VOGONS


First post, by Lazer42

User metadata
Rank Newbie
Rank
Newbie

This is likely a relatively simple question but I'm needful of a somewhat quick answer so I decided to ask.

I have a system which dual boots between DOS 6.22 and Windows 98. The disk is a 32 GB SD card with an SD to IDE adapter.

The dual boot is set up with Master Booter. There is a FAT16 partition for DOS and a second FAT32 partition for Windows 98. I had left a gigabyte remaining for a third, shared partition to make it easy to transfer files between the two and to keep a few shared items on. It is supposed to be FAT16 so DOS can read it.

The Windows 98 system detects the shared partition fine. The DOS system does not. If I run fdisk from DOS, it recognizes a 3rd FAT16 partition of a gigabyte which it labels as drive D:, BUT if I try to access the drive from DOS it says Invalid drive specification. I am unsure if the problem may be that fdisk reports the 3rd partition is a primary DOS partition along with the boot drive also being a primary partition and it can only recognize one at a time, or if it's something else.

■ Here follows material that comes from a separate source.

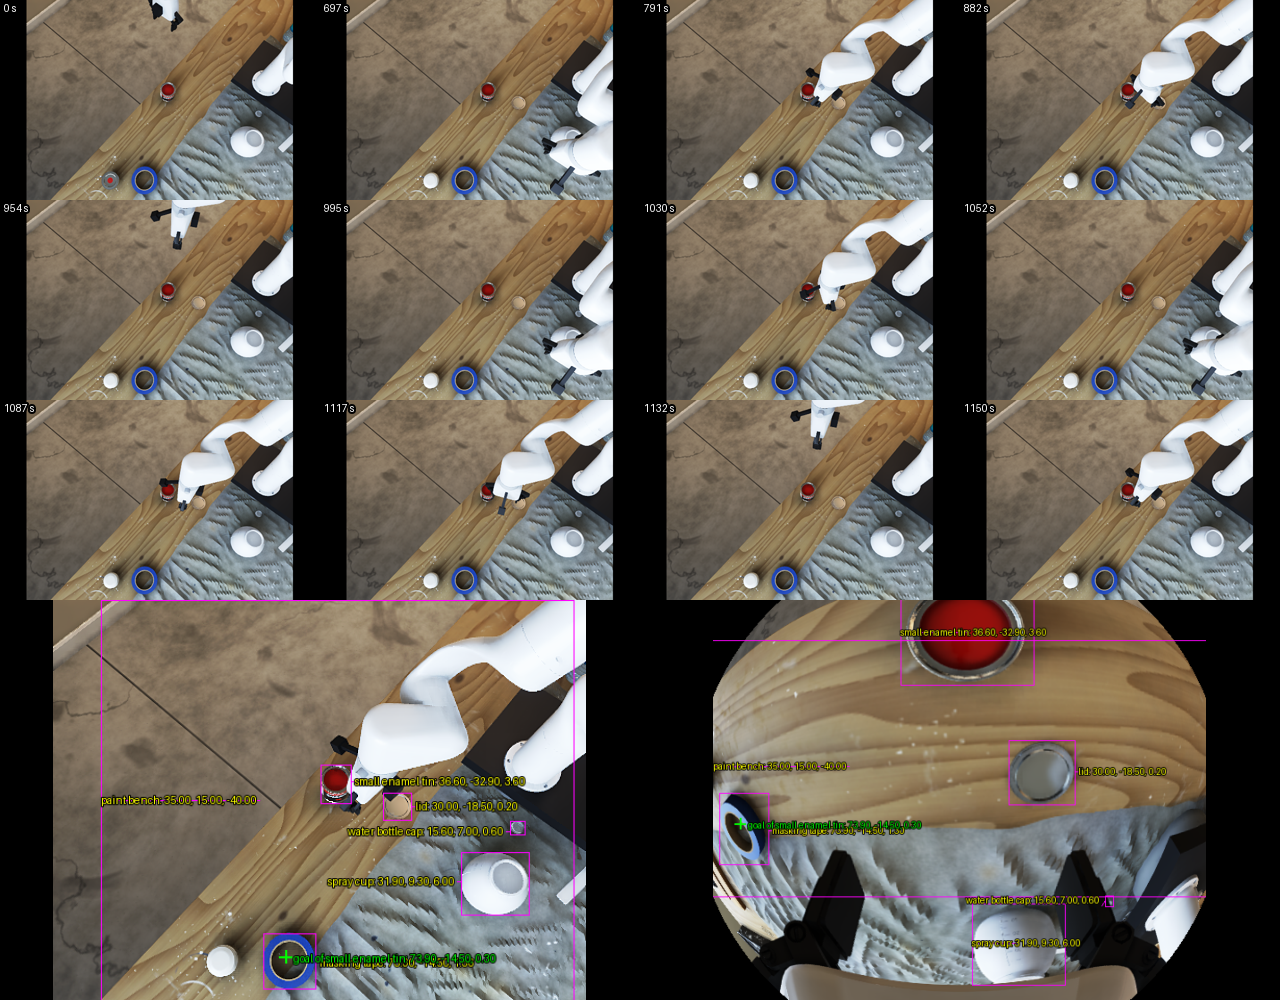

I can delete the shared partition from DOS, but if I do so it doesn't recognize there is any space left to create another partition. I'm assuming it doesn't know how to work with the SD card. Master Booter includes a utility called efdisk, but this will only create primary partitions.

If the problem is that I just need to allocate this extra gigabyte into an extended partition, what is a good tool which will allow me to do so and to get around the problems with fdisk and efdisk? If the problem is something else, what is it?

Reply 1 of 15, by Warlord

User metadata
Rank l33t
Rank
l33t

does the motherboard bios support disk that big? scratch that I don't think that IO.sys from dos 6.22 supports disks that big. If it was dos 7.10 instead of dos 6.22 I think it would work.

You might be able to get around this by making your shared partition the 2nd partition instead of the third.

Reply 2 of 15, by Lazer42

User metadata
Rank Newbie
Rank
Newbie
Warlord wrote on 2023-01-04, 04:43:

does the motherboard bios support disk that big? scratch that I don't think that IO.sys from dos 6.22 supports disks that big. If it was dos 7.10 instead of dos 6.22 I think it would work.

You might be able to get around this by making your shared partition the 2nd partition instead of the third.

I'm not sure that I understand why this would matter because DOS 6.22 is already recognizing the disk with the 1st partition. All of the partitions are on the same SD card and the primary DOS partition for 6.22 is 2 GB.

Reply 3 of 15, by Warlord

User metadata
Rank l33t
Rank
l33t

Dos 6.22 only supports 1 primary partition. You can have 1 primary partition 1 extended partition and 3 non primary partition in the extended partition. In addition Dos 6.22 will only recognize 8gb. So you can have a 2gb primary and 6gbs for extended.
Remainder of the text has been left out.